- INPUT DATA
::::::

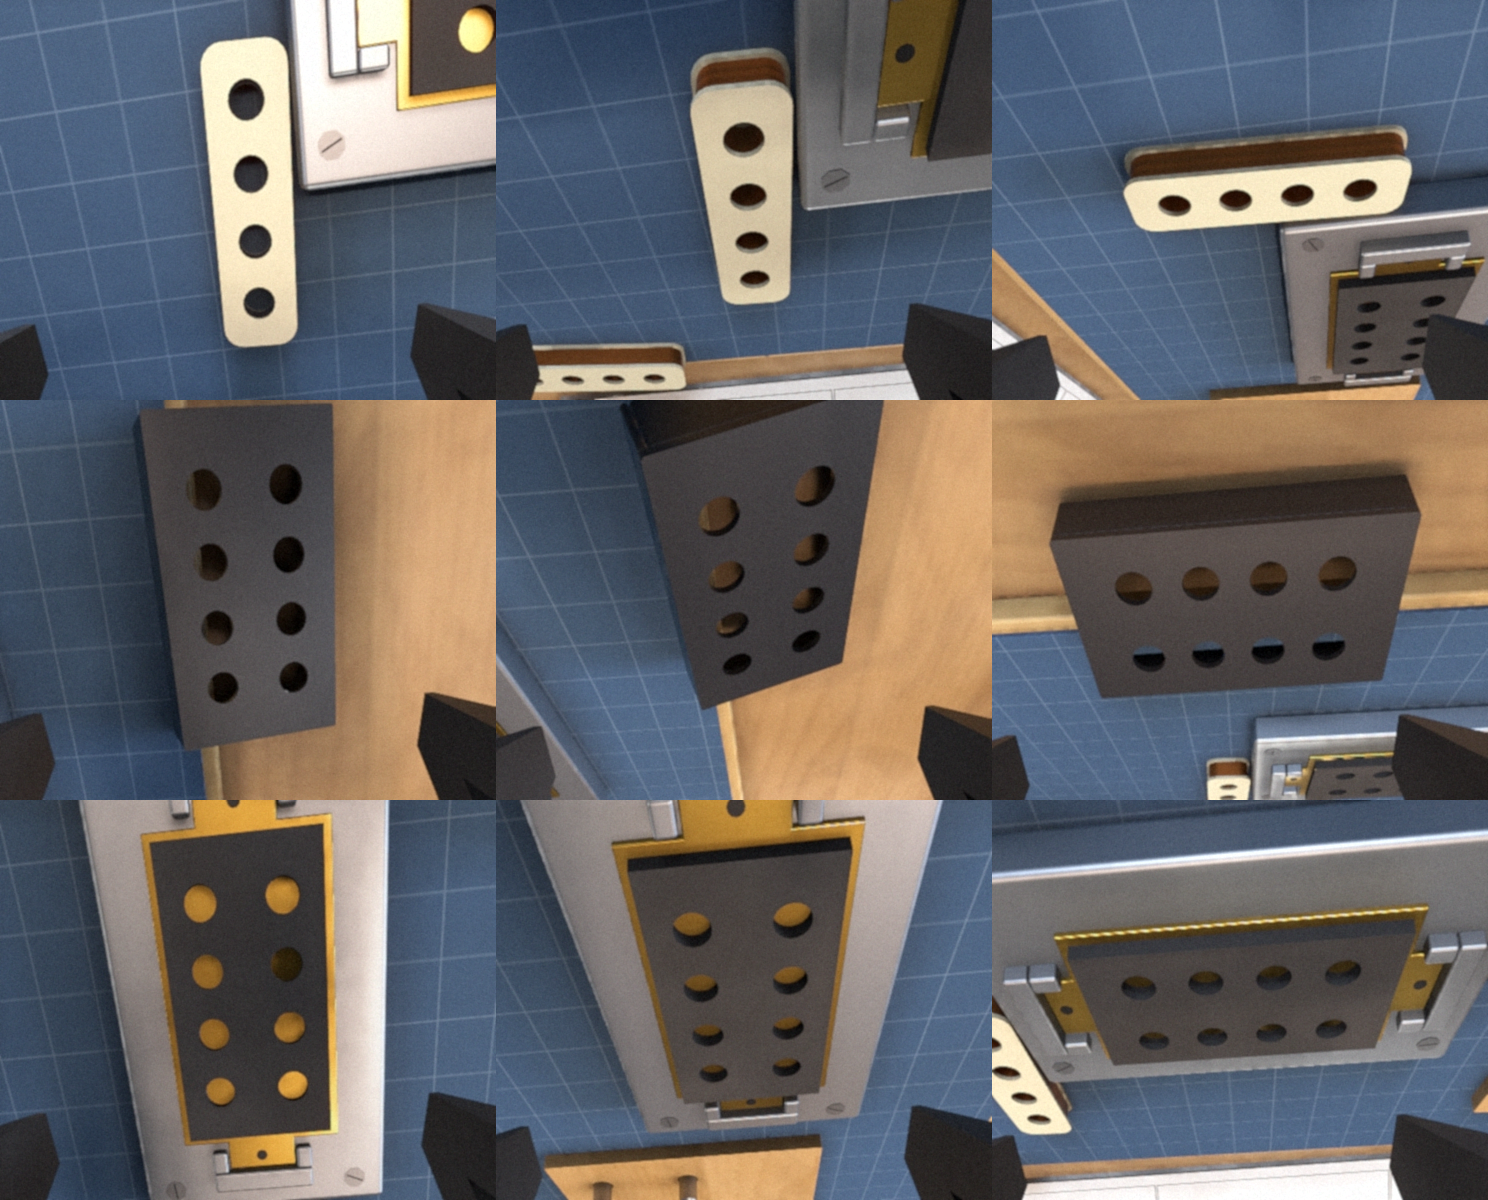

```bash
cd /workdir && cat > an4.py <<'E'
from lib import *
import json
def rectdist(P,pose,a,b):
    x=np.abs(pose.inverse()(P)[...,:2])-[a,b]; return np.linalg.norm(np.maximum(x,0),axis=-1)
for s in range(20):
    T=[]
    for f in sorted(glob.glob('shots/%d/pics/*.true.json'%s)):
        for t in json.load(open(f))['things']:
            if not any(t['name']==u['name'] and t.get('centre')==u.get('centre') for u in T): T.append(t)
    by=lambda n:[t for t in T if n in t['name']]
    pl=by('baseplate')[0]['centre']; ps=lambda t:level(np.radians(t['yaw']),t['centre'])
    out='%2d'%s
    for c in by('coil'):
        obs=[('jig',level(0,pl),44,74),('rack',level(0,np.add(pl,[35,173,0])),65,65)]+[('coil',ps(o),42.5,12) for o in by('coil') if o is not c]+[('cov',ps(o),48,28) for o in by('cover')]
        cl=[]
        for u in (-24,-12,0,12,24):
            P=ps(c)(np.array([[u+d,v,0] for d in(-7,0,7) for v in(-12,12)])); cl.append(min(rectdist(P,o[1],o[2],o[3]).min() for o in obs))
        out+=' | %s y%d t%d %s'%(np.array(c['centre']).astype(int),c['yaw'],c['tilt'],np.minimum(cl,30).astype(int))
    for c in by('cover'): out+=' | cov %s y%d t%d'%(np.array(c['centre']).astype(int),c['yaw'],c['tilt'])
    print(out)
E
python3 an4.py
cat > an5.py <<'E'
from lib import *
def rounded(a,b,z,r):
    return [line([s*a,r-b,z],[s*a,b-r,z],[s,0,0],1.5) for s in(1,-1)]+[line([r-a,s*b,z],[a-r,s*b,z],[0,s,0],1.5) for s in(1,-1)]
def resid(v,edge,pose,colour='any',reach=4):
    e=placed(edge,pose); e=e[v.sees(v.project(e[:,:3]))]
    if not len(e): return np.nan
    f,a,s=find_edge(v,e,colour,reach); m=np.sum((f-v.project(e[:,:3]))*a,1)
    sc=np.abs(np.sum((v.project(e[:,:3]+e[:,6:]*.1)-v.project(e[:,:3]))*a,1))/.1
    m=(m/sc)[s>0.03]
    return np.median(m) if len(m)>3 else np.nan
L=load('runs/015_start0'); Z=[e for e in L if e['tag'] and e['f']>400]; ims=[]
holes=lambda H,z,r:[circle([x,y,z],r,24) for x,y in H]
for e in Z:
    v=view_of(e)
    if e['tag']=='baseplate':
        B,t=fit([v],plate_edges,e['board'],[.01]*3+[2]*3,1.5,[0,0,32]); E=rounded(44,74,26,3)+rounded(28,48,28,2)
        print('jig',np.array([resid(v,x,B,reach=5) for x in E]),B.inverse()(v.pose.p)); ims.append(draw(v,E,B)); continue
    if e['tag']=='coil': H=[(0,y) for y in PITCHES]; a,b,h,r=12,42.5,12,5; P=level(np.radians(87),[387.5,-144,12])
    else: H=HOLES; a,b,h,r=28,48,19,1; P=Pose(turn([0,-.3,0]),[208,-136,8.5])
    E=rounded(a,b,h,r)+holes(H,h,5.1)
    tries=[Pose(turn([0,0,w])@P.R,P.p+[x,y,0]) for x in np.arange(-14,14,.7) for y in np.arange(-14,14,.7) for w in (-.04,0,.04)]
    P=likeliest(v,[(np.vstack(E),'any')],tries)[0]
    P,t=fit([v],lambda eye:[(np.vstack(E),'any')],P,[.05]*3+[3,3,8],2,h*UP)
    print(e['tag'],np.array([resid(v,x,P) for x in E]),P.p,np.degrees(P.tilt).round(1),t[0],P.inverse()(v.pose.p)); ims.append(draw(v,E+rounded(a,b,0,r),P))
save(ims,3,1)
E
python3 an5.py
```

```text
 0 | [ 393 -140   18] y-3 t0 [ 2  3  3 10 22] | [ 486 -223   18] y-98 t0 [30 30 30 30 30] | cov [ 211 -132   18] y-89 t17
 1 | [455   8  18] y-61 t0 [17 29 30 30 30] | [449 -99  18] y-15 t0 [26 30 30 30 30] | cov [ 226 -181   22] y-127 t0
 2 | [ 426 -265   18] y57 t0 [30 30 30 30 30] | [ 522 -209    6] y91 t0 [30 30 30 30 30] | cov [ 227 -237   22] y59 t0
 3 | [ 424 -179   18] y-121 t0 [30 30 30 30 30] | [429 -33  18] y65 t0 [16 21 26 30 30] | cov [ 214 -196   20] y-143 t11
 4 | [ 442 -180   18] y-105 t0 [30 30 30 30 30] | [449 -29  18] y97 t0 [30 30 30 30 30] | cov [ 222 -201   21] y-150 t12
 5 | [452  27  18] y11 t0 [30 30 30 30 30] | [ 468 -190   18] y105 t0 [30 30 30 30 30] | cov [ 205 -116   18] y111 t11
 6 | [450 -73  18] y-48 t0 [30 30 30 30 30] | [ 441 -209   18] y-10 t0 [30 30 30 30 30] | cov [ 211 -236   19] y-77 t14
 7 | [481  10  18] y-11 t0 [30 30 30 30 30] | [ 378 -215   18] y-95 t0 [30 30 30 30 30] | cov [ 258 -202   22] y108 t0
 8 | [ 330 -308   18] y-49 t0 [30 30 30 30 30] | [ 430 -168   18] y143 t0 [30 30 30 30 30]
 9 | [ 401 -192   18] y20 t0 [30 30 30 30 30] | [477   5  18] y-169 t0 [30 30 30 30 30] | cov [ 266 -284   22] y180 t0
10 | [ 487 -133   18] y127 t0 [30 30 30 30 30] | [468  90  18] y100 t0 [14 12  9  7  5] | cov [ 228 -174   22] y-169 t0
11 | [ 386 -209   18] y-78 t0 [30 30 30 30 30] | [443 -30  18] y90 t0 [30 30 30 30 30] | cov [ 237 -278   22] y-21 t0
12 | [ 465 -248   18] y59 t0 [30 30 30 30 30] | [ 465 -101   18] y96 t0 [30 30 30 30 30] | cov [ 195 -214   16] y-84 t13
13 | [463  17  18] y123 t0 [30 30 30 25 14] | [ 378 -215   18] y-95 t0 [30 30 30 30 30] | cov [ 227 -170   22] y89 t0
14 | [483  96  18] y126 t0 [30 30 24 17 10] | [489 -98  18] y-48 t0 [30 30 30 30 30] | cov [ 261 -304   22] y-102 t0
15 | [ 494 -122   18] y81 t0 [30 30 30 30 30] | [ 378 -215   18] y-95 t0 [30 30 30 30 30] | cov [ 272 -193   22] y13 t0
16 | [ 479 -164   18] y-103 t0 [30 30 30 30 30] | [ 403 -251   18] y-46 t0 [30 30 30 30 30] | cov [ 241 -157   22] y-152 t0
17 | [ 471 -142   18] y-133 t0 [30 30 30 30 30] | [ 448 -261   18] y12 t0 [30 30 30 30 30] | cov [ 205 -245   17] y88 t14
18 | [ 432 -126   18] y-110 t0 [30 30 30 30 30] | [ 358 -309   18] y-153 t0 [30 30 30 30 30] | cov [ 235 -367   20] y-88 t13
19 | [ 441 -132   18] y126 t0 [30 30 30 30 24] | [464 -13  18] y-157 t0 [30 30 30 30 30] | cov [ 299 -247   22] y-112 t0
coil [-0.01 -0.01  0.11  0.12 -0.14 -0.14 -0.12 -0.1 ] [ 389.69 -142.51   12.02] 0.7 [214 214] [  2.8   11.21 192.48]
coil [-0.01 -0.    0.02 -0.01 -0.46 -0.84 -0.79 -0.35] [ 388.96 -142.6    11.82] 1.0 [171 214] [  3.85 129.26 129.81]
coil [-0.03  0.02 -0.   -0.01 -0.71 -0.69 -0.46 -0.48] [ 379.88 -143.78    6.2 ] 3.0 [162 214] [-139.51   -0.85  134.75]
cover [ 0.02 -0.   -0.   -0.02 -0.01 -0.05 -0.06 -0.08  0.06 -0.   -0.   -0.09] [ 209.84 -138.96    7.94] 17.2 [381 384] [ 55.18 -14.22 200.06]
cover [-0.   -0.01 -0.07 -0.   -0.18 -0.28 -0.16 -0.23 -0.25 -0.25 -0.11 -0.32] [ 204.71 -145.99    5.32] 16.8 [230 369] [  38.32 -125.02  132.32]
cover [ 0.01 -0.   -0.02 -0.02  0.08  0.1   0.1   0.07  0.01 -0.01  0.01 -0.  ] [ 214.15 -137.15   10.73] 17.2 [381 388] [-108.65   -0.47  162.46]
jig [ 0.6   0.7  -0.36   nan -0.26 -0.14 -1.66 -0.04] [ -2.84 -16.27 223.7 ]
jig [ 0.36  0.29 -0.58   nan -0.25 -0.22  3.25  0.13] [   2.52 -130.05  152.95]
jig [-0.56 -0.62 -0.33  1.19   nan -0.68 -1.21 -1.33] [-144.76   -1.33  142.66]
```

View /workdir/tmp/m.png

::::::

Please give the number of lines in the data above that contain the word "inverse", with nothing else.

3